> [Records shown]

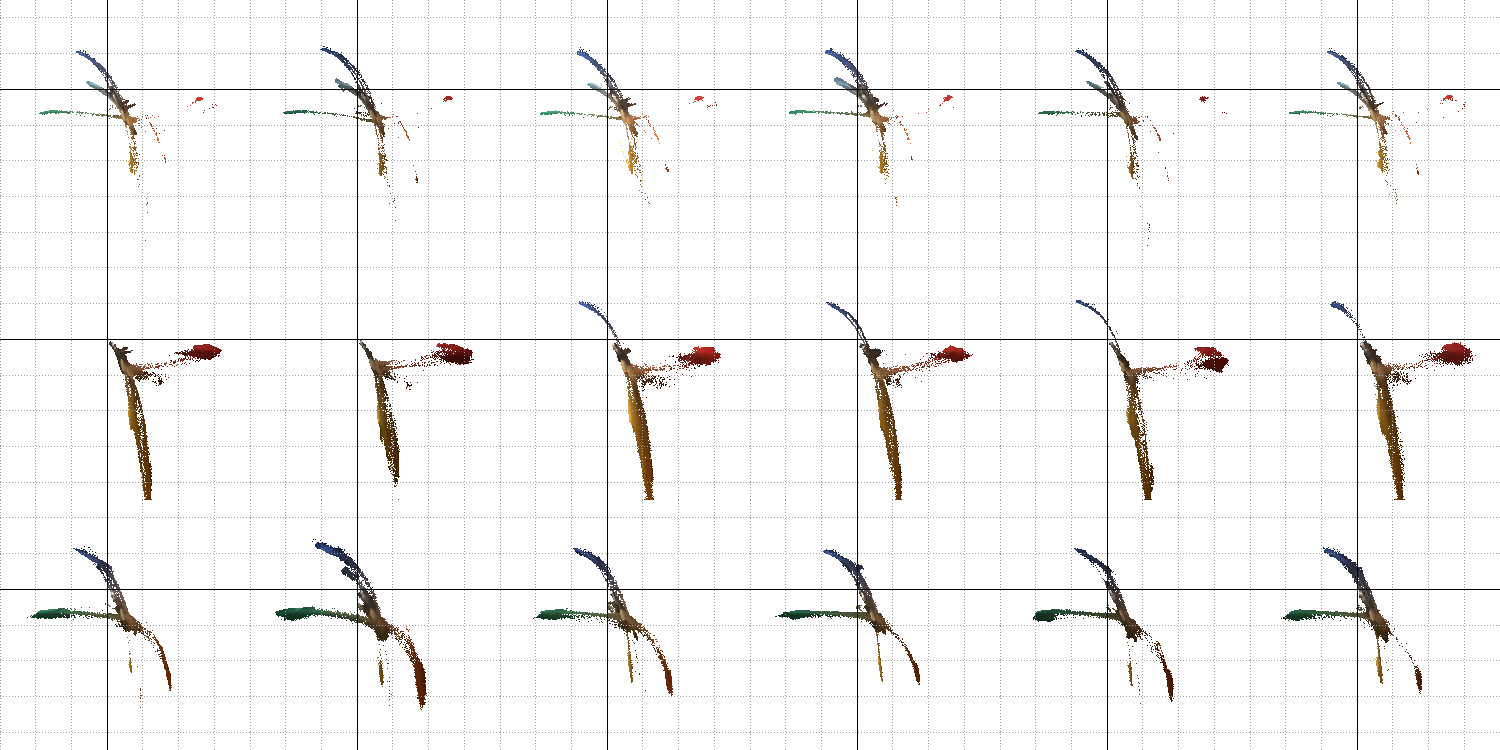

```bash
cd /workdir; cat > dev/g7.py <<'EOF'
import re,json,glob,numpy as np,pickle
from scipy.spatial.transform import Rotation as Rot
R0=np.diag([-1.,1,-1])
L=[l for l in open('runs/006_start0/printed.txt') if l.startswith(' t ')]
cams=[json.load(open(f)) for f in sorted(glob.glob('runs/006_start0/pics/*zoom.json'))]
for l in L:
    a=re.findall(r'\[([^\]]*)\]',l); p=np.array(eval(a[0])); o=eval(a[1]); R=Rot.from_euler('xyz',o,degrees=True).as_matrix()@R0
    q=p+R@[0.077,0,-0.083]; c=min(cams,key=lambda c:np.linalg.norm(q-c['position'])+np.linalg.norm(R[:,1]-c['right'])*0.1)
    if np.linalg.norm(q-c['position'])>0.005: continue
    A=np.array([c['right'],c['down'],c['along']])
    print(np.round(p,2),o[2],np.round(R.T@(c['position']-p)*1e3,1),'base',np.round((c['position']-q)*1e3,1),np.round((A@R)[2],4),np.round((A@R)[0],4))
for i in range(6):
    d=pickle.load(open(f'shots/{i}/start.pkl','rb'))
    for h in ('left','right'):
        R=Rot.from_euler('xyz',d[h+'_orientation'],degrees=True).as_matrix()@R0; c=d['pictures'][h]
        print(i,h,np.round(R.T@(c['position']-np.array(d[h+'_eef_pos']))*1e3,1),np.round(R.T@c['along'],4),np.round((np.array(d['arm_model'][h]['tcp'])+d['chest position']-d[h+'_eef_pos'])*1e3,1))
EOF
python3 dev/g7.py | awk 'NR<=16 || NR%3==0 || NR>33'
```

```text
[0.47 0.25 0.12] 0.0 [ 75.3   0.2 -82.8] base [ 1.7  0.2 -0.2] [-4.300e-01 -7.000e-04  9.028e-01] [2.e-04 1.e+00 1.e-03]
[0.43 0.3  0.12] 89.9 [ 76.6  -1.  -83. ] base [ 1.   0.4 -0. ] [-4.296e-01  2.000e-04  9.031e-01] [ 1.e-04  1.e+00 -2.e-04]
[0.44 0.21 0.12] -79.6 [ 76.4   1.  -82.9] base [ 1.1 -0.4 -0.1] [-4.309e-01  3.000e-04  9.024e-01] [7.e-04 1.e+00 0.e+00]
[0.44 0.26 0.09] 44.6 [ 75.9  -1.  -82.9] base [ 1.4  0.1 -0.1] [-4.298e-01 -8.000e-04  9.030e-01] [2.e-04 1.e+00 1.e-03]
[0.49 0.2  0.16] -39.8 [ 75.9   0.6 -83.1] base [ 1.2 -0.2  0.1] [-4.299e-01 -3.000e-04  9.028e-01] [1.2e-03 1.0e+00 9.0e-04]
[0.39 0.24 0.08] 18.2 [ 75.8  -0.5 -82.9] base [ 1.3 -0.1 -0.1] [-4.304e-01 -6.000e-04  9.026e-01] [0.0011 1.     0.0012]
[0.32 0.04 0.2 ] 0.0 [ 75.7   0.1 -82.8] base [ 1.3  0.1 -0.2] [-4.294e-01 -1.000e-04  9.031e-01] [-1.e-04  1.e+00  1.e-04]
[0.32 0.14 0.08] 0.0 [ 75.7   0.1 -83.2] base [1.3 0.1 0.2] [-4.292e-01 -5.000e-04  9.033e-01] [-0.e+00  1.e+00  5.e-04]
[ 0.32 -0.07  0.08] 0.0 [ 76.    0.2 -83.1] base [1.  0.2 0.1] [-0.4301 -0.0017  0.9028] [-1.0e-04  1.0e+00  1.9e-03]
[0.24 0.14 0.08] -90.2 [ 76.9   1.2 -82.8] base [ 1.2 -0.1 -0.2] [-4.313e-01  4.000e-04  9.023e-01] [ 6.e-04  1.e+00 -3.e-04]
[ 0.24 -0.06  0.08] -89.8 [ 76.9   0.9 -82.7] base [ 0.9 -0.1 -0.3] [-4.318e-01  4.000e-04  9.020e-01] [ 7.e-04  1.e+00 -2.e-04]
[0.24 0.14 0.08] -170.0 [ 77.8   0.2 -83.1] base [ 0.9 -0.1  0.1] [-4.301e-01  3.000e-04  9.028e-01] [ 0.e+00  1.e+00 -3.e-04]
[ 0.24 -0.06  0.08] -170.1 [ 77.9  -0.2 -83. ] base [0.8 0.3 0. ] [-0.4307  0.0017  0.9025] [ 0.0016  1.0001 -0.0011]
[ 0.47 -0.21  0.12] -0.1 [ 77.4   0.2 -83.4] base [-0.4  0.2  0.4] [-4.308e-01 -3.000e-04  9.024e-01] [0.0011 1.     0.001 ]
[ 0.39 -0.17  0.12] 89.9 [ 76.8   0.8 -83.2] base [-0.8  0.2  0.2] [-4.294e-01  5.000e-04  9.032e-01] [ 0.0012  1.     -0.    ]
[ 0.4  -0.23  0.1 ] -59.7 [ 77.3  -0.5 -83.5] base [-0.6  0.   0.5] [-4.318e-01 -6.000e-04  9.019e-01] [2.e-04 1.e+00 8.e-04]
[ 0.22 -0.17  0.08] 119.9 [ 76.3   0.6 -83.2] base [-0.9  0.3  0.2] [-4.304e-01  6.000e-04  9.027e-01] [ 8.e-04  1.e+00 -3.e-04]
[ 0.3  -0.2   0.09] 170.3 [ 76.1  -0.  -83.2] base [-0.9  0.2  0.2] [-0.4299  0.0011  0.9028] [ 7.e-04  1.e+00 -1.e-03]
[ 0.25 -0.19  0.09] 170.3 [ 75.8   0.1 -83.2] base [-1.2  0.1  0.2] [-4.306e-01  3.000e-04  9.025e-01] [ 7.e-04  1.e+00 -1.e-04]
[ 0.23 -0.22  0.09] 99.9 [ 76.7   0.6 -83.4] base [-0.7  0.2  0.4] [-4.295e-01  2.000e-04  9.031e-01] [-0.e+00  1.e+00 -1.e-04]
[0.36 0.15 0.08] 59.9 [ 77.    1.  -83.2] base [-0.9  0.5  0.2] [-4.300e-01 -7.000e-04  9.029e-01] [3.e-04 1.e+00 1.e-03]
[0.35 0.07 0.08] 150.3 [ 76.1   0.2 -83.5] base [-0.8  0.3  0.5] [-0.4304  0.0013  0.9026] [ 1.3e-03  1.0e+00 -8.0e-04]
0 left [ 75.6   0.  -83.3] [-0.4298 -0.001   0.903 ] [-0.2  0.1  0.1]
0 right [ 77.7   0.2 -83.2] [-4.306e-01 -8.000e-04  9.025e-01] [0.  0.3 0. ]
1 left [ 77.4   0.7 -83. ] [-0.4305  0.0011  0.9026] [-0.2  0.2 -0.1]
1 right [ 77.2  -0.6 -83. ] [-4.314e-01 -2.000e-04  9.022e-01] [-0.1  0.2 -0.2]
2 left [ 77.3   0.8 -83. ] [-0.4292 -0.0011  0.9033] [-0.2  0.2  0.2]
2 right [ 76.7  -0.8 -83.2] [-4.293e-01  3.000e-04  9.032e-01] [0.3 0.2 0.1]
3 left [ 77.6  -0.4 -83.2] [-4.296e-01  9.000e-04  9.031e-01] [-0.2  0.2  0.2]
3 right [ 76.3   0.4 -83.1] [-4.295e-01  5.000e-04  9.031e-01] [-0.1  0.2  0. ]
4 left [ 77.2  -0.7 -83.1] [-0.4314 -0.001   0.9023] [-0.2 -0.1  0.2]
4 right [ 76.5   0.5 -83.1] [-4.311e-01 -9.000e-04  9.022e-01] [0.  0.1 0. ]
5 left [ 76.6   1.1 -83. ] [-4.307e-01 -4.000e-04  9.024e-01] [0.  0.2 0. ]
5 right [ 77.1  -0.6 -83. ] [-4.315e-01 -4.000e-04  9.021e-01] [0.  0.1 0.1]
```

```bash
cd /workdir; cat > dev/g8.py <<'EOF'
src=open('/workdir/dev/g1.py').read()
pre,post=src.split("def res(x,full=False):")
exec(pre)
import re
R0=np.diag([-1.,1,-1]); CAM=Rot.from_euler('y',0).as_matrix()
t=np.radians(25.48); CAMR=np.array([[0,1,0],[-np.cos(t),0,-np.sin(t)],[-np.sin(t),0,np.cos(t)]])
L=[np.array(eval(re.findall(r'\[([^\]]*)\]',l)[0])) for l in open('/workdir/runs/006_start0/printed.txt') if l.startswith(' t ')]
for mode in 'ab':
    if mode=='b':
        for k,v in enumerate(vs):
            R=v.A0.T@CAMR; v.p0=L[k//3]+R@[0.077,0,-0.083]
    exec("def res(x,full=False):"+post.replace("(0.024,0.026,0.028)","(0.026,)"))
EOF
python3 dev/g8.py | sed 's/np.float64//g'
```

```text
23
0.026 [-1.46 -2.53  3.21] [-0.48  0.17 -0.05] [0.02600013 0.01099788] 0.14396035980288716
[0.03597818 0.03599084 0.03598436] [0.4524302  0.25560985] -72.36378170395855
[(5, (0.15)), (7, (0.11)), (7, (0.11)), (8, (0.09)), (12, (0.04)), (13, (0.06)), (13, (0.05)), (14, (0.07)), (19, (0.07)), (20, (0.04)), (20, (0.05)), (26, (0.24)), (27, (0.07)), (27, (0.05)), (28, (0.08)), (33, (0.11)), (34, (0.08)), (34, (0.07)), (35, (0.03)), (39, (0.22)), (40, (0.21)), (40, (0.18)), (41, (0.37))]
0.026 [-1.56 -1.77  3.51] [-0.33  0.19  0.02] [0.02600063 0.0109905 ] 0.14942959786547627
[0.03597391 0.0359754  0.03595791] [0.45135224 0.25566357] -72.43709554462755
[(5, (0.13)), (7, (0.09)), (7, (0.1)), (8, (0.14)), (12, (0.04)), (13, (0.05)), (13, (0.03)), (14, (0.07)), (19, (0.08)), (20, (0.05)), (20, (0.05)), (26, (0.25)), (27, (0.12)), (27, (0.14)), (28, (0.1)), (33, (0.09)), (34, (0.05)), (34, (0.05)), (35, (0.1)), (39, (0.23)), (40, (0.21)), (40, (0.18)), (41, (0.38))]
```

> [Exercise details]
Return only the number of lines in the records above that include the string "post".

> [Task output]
2